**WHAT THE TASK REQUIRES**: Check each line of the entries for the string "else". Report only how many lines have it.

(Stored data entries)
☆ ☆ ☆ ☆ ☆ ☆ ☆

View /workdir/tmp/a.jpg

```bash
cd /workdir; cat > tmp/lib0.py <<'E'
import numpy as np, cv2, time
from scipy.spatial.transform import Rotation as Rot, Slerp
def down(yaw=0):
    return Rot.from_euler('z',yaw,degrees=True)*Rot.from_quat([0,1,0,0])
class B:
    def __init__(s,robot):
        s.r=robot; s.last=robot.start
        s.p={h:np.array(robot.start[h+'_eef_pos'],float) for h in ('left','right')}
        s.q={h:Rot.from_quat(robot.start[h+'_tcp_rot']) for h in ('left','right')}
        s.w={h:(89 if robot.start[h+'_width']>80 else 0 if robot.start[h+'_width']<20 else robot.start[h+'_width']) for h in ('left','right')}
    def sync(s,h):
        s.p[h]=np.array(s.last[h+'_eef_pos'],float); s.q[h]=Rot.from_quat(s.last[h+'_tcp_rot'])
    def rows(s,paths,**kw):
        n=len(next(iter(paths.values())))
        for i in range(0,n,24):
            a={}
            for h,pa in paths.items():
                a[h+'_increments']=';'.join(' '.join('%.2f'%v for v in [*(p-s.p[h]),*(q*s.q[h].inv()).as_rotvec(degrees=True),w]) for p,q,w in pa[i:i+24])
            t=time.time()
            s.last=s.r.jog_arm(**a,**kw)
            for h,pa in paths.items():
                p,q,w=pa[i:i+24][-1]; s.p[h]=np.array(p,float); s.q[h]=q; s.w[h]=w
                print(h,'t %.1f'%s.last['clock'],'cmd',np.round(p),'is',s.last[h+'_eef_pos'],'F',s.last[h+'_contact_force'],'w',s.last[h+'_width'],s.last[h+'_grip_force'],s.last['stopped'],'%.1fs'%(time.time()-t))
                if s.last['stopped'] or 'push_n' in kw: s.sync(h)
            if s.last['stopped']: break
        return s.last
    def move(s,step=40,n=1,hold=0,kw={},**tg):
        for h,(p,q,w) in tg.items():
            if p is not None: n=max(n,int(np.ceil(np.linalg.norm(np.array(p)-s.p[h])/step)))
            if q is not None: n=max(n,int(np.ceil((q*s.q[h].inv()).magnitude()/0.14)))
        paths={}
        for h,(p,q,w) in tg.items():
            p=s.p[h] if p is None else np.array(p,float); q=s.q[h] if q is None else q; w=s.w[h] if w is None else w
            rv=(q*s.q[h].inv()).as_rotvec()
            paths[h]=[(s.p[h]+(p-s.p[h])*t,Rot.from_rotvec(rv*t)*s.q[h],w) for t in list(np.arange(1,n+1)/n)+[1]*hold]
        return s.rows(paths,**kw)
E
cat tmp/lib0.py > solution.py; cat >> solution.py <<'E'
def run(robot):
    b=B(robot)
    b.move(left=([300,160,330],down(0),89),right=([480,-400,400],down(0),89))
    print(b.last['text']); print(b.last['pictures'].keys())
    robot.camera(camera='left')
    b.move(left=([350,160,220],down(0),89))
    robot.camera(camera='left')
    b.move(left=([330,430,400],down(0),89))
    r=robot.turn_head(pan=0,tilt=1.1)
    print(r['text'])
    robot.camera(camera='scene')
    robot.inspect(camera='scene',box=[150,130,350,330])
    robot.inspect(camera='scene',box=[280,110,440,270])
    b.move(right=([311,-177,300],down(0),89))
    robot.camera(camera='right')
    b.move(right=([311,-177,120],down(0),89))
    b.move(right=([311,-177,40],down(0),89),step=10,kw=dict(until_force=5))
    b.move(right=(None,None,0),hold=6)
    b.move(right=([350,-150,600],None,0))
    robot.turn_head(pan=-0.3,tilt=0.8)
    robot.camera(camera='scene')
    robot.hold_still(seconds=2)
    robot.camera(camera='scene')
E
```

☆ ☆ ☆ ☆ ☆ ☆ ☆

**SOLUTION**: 2